You're not alone in noticing this (see conjecture under http://oeis.org/A140999). 5354228880 is a counterexample, however (though perhaps not the smallest). As the smallest multiple of the first 23 positive integers, it belongs to A094348, but has only 1920 divisors, and a smaller member of A002182 has 2016.  

A002182(74) = 4655 851200 = 2 ^ 6 x 3 ^ 2 x 5 ^ 2 x 7 x 11 x 13 x 17 x 19 
Number of divisors:  2016
A003418(23) = 5354 228880 = 2 ^ 4 x 3 ^ 2 x 5 x 7 x 11 x 13 x 17 x 19 x 23
Number of divisors:  1920 (Source: http://www.alpertron.com.ar/ECM.HTM)
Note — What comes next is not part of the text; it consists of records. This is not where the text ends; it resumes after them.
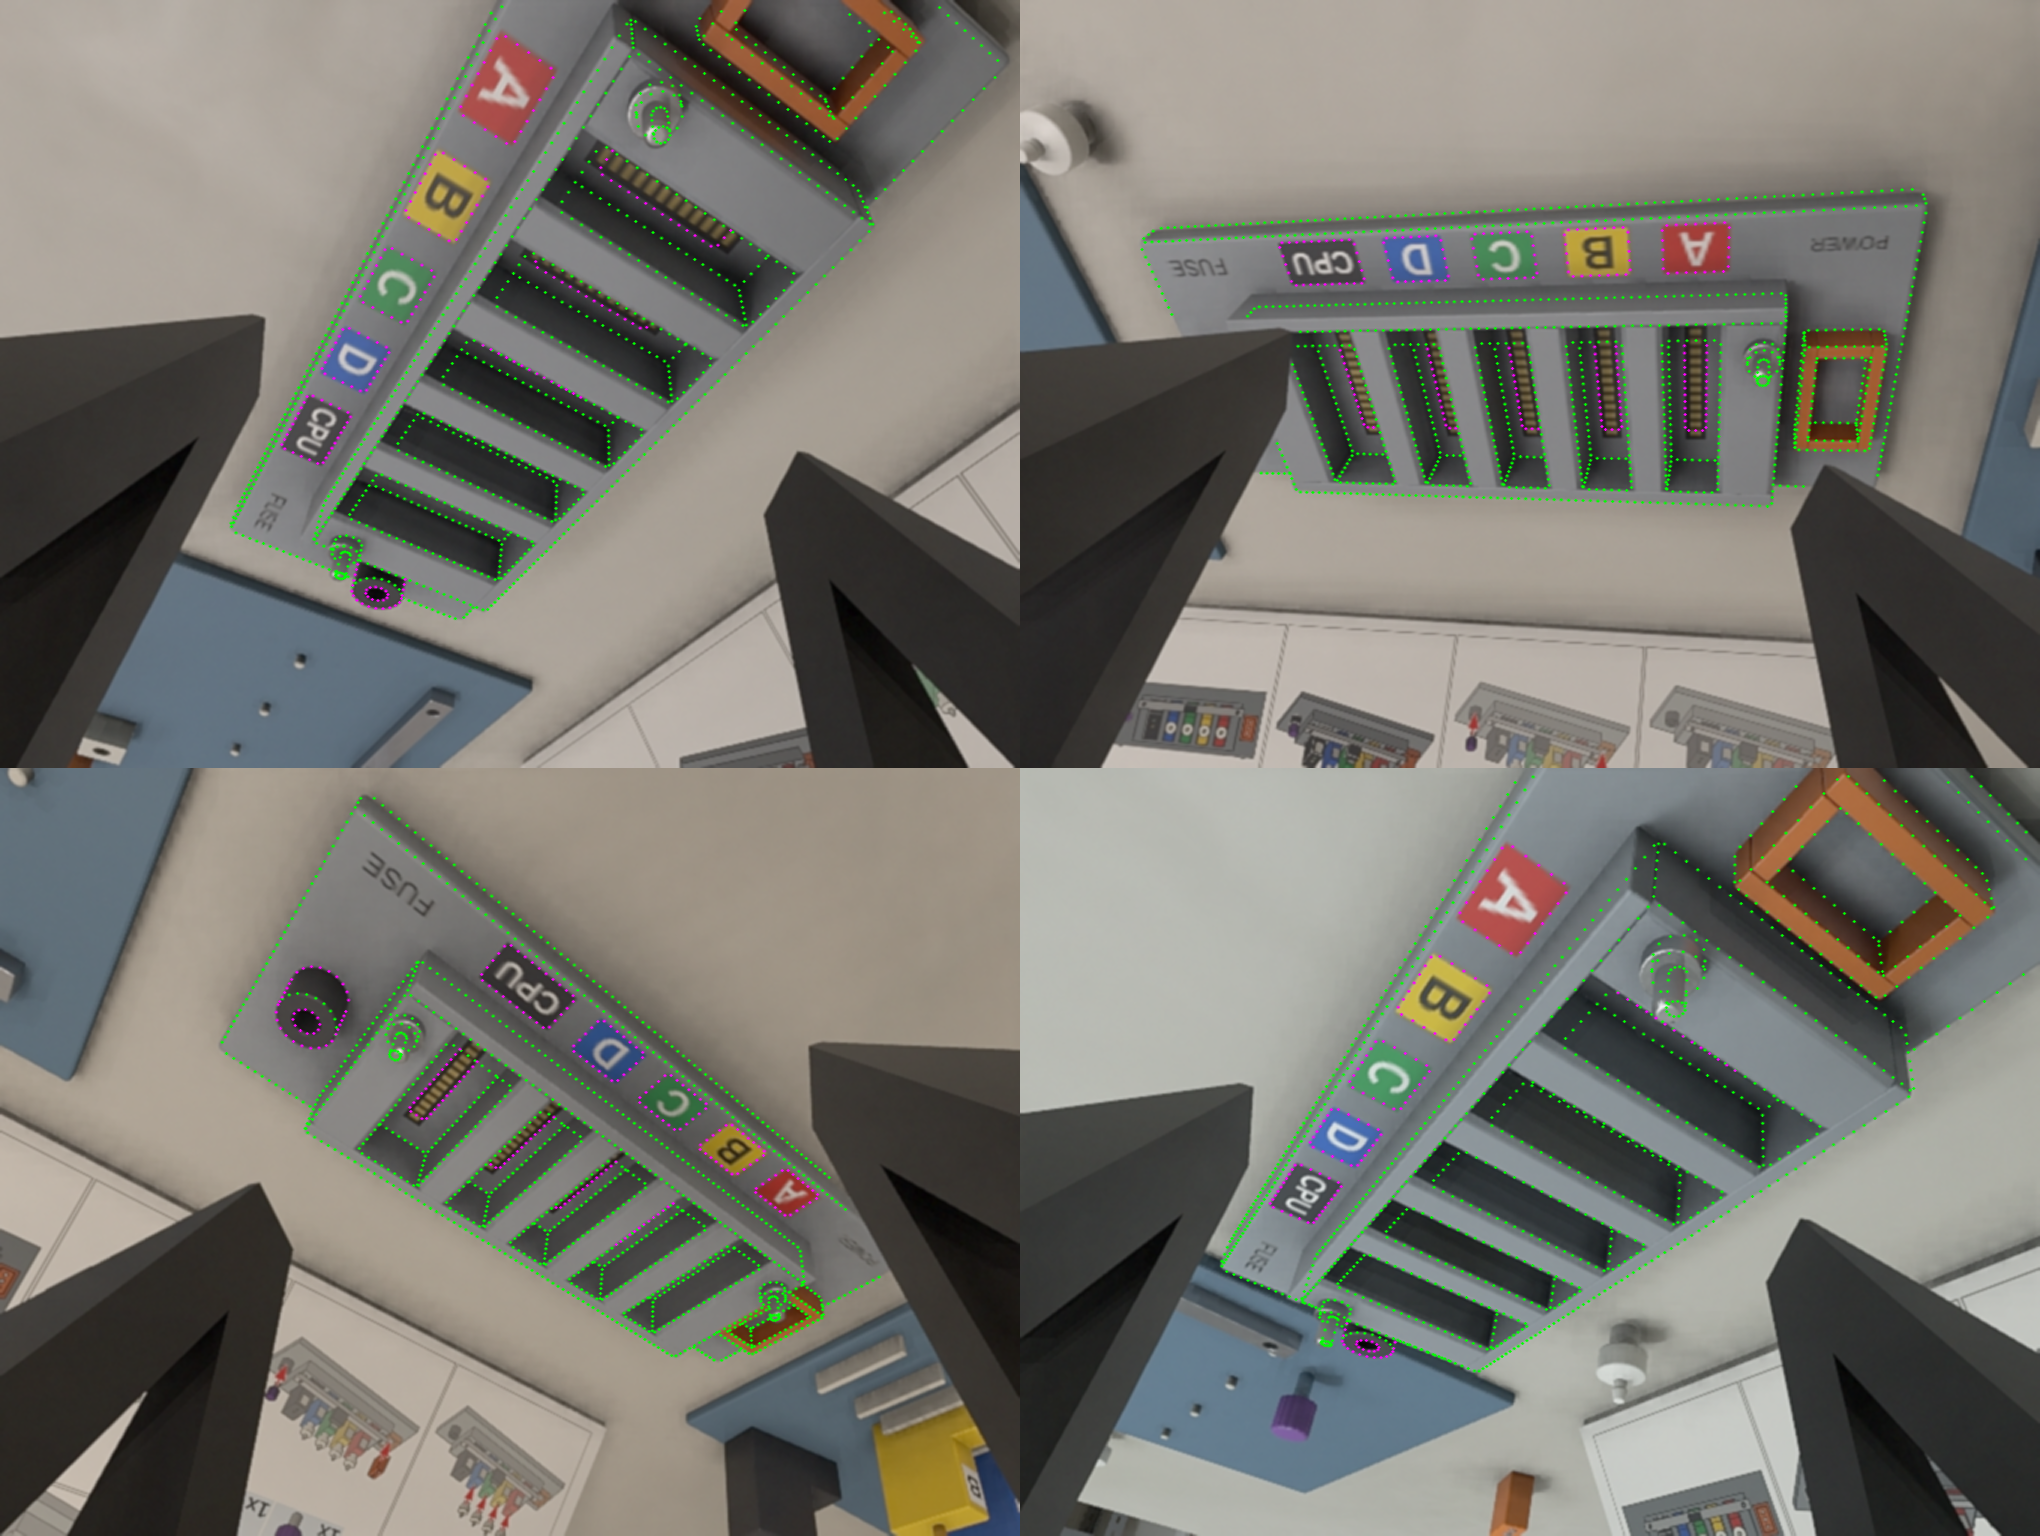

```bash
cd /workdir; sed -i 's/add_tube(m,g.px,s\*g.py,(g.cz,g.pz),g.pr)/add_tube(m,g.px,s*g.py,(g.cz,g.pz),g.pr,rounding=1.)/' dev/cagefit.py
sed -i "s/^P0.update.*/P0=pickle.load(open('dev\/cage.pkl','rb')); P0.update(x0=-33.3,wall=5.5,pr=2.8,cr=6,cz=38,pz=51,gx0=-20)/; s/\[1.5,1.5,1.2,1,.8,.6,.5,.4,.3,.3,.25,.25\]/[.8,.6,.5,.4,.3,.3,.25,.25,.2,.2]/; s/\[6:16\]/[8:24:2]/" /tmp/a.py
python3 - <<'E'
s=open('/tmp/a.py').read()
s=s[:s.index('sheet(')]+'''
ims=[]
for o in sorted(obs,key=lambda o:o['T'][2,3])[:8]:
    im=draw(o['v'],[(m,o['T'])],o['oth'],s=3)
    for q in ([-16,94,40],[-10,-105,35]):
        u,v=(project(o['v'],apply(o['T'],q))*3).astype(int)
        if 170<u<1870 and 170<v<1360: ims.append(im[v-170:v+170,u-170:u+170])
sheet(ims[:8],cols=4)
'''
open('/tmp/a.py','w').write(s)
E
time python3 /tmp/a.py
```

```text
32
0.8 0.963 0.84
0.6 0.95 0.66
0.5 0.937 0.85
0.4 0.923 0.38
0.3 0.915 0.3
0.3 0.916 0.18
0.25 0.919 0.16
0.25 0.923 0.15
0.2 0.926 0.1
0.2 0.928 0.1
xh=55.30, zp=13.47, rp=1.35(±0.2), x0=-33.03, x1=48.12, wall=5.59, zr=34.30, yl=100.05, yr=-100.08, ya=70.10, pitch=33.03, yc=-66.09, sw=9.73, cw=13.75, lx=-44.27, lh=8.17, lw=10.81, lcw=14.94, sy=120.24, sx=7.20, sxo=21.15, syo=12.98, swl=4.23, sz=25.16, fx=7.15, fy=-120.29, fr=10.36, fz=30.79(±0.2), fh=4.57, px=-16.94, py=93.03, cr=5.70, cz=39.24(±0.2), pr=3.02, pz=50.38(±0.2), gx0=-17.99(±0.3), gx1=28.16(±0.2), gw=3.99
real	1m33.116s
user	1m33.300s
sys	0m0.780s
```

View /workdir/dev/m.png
All members of http://oeis.org/A002182 and http://oeis.org/A003418  belong to A094348.  A003418(23) is just the first member of A003418 to have fewer divisors than some smaller member of A002182. But I suspect that they all do except for a finite number of exceptions.  The intersection of A2182 and A3418 has definitely been proved finite; see http://oeis.org/A055492http://oeis.org/A095921.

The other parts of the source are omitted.